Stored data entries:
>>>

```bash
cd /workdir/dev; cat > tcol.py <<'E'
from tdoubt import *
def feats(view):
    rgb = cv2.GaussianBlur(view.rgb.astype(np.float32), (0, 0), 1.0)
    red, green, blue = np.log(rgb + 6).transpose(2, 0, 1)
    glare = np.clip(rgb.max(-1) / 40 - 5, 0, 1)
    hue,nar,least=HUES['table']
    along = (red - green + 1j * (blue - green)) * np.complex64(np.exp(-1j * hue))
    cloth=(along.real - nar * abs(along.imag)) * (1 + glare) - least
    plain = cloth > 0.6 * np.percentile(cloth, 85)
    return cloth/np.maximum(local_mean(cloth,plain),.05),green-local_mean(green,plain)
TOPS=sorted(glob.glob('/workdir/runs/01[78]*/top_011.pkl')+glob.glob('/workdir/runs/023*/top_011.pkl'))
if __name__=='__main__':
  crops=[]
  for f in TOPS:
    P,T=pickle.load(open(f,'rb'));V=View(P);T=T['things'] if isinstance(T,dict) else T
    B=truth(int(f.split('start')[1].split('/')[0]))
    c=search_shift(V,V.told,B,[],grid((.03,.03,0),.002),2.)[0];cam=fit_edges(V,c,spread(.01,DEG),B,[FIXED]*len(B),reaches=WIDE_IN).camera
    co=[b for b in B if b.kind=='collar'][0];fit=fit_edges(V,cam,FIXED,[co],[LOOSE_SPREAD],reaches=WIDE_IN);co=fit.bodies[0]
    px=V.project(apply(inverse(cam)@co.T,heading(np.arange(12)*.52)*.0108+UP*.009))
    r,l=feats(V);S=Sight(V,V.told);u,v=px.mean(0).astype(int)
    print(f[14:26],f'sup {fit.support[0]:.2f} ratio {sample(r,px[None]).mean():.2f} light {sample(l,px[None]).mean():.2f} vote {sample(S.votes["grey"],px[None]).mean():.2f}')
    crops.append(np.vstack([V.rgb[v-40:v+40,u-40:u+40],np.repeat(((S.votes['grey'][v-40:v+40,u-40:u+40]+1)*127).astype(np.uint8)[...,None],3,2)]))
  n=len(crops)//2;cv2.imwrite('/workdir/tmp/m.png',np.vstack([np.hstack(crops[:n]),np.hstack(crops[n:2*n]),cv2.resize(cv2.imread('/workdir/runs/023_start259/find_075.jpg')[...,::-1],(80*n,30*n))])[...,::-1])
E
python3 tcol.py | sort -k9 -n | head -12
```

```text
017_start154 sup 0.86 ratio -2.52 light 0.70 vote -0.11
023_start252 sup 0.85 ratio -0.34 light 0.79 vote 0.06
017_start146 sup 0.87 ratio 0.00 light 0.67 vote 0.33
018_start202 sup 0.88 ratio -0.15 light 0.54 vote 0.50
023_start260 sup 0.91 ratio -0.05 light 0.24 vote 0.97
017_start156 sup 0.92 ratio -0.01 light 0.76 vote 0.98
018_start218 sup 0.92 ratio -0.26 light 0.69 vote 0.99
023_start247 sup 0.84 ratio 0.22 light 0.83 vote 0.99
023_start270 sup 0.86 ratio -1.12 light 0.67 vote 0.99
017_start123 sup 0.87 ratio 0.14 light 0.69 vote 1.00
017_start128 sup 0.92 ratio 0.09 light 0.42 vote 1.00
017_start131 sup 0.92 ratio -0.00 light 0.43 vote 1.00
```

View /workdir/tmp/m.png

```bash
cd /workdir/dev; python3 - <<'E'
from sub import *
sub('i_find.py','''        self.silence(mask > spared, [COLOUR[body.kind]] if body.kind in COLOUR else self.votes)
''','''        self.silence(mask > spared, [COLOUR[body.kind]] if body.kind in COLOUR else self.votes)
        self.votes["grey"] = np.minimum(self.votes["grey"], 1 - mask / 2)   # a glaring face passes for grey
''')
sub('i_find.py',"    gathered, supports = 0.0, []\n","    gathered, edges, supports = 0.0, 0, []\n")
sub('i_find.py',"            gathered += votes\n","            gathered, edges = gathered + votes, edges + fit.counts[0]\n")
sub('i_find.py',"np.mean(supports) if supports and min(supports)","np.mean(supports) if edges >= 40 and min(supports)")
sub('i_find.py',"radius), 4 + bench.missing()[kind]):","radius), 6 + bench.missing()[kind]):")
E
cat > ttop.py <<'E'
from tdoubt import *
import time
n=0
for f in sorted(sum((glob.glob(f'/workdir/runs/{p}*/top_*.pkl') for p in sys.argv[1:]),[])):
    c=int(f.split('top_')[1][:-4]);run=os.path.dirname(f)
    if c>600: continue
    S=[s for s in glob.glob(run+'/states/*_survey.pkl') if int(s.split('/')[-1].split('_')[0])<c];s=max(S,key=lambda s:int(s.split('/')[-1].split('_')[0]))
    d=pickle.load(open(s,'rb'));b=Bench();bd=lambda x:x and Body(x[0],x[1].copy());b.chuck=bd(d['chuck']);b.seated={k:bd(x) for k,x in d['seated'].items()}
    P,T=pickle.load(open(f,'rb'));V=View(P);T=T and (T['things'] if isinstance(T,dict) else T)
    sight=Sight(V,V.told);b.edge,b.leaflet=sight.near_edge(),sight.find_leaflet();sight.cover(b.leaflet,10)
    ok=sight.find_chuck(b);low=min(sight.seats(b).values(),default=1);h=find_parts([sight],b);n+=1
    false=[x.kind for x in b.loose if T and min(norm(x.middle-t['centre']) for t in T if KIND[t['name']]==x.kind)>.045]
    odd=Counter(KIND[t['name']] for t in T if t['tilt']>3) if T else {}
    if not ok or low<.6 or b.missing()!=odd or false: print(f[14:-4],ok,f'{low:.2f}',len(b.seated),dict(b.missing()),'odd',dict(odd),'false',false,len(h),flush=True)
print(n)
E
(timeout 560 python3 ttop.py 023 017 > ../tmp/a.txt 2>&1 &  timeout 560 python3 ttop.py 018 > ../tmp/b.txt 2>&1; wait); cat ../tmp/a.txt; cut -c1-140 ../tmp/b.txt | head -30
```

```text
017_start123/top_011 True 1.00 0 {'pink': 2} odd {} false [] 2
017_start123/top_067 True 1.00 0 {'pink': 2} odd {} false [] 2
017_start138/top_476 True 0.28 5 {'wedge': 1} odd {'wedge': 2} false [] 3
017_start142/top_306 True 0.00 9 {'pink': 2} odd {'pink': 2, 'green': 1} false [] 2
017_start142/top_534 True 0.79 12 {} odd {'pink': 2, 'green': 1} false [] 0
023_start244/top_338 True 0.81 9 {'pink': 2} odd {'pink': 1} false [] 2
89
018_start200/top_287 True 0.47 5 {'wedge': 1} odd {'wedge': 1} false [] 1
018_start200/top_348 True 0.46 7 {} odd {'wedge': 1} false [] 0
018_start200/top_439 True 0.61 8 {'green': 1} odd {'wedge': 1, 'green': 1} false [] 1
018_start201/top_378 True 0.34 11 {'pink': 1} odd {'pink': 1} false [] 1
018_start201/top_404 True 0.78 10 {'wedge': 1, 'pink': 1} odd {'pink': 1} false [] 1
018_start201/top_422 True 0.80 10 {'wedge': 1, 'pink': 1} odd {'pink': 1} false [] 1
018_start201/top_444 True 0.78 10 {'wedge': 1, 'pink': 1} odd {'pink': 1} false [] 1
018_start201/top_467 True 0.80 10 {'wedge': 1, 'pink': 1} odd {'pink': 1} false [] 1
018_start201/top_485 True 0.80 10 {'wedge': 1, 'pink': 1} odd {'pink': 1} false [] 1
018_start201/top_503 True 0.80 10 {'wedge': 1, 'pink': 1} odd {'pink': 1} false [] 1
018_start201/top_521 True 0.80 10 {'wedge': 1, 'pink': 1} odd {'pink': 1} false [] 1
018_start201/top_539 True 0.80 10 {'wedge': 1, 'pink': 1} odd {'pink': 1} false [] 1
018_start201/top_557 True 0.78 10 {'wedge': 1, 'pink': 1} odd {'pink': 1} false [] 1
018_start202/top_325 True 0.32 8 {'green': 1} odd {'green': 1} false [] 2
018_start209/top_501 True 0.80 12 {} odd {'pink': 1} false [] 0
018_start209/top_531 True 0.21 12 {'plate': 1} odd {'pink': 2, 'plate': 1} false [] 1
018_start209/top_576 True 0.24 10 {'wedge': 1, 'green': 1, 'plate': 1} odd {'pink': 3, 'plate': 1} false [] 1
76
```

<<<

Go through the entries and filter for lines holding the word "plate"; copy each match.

018_start209/top_531 True 0.21 12 {'plate': 1} odd {'pink': 2, 'plate': 1} false [] 1
018_start209/top_576 True 0.24 10 {'wedge': 1, 'green': 1, 'plate': 1} odd {'pink': 3, 'plate': 1} false [] 1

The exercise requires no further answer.